Dans ce contexte, les professionnels de la sécurité sondés par l’institut SANS pour établir son paysage de la menace en 2017, apparaissent pragmatiques. Ils classent ainsi le hameçonnage en tête des menaces (72 %), sensiblement devant les logiciels espions (50 %) et les rançongiciels (49 %). Pour eux, le phishing est la menace qui est susceptible de causer le plus de dégâts. Environ quatre sondés sur dix assurent avoir été l’objet de tentatives de hameçonnage au cours de l’année écoulée.
Sécurité : le facteur humain,encore et toujours.[modifier]
Selon Proofpoint, au cours du second semestre 2016, « le passage aux exploits centrés sur l’humain a été bien établi. Un total de 99 % des attaques de fraude financière par e-mail nécessitait des clics humains plutôt que de s’appuyer sur des exploits automatisés pour installer des logiciels malveillants ». Et la tendance vaut aussi pour le hameçonnage, via des courriels menant vers des pages Web frauduleuses : « en moyenne, 90 % des messages malicieux contenant des URL menaient vers des pages de vol d’identifiant », plutôt que vers des contenus provoquant le téléchargement de code malicieux.
Ryan Kalember, responsable de la stratégie sécurité de Proofpoint, explique ces évolutions par « le manque de vulnérabilités facilement exploitables », mais aussi l’adoption croissante des applications en mode Cloud qui font que « voler des identifiants a plus de valeur que compromettre un simple poste de travail ». Et d’ajouter à cela que les systèmes d’exploitation modernes sont « bien plus sûrs que leurs prédécesseurs ».
Pour piéger les utilisateurs, les attaquants misent sur des copies de services populaires : compte Apple en premier, suivi de Microsoft Outlook Web Access, et Google Drive. Mais il faut aussi compter avec les comptes Adobe, Dropbox et LinkedIn.
Dans les petites campagnes, de plus d’une centaine de messages, ce qui fonctionne le mieux semble être le service postal local, avec un taux de clic de plus de 78 %. Le phishing au compte Free Mobile figure aussi dans le classement pourtant mondial , avec un taux de clic de 14 %. Les grandes campagnes (plus de 20 000 messages) fonctionnent globalement moins bien. Mais pour les comptes Dropbox, le taux de clic s’établit tout de même à plus de 13 %, contre 5 % pour Google Drive, ou 1,7 % pour les institutions financières.
Récemment, Michael Shaulov, de Check Point, reconnaissait que le hameçonnage « est un vrai problème sur les smartphones ». Et Proofpoint ne manque pas de lui donner raison. 37 % des clics sont faits à partir de terminaux Android, même si Windows reste en tête à 44,7 %. iOS ne représente que 5,2 % des clics, derrière MacOS, à 8,3 %.

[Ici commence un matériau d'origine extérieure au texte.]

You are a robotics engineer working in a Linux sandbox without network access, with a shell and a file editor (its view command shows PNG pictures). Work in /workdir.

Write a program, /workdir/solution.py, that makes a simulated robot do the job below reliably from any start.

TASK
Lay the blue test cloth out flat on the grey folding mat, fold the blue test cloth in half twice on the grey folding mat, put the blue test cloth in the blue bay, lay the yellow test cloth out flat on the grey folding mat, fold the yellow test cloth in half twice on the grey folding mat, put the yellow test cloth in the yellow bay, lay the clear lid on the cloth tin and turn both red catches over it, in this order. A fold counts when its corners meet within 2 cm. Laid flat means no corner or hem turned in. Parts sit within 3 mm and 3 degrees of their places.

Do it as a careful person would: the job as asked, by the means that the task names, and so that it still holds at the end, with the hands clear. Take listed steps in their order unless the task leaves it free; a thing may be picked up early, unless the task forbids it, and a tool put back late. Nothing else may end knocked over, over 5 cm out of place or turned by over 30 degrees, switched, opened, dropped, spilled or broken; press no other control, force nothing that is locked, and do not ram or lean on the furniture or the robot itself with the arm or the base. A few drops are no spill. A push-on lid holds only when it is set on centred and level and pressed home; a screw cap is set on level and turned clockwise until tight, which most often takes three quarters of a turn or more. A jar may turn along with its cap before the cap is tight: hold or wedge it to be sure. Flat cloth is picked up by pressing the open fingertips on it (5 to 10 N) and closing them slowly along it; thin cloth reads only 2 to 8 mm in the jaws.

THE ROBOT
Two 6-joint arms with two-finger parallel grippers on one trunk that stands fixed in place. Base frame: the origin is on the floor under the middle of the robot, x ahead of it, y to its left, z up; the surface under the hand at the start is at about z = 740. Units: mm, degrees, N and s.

Selon Proofpoint, c’est le jeudi que les messages malicieux sont les plus nombreux, tout juste devant le mercredi. Sans surprise, ils sont plutôt rares le week-end. Et c’est aux heures ouvrées que les clics sont les plus nombreux. Et dans les pièces jointes malveillantes, ce sont les rançongiciels qui ont dominé au second semestre de l’an passé, loin devant tout le reste.
Tous secteurs confondus, le taux de clic sur les URL malicieux s’établit à 4,6 % dans les entreprises, avec une pointe à plus de 7 % dans le secteur du BTP. Ce dernier devance les secteurs de l’extraction minière (6 %), du commerce de gros (5,9 %), ou encore de l’hospitalité et de la restauration (5,1 %). Alors que l’on pourrait s’attendre à ce que les utilisateurs y soient plus sensibilisés qu’ailleurs, le secteur des services financiers et de l’assurance pointe à 4,9 %. Celui de la santé arrive en dernière position, avec 3,4 % de taux de clic.
S’il le fallait encore, le rapport de Proofpoint plaide pour le passage à autre chose que les traditionnelles listes d’URL malicieux, dont les délais de propagation peuvent apparaître trop longs.
Durant les heures ouvrées, le délai avant clic médian est inférieur à une heure. Et 25,5 % des clics surviennent dans les 10 minutes. En décembre dernier, Webroot estimait que « 84 % des sites de phishing existent pour moins de 24h ». Et à juste raison : selon Proofpoint, 87,1 % des clics ont déjà eu lieu dans ce délai. Alors oui, pour Ryan Kalember, les mécanismes de protection par réputation d’URL sont obsolètes.
Enfin, Proofpoint alerte sur le recours croissant au hameçonnage par le biais des réseaux sociaux. A juste titre, peut-on conclure au regard d’une récente étude de chercheurs des universités d’Erlangen-Nuremberg et de la Sarre en Allemagne. Selon celle-ci, un URL frauduleux a bien plus de chances d’être cliqué s’il est adressé via Facebook que par e-mail : 42,5 % dans un cas, contre 20 % dans l’autre. A 34,2 %, c’est d’abord la curiosité qui motive le clic.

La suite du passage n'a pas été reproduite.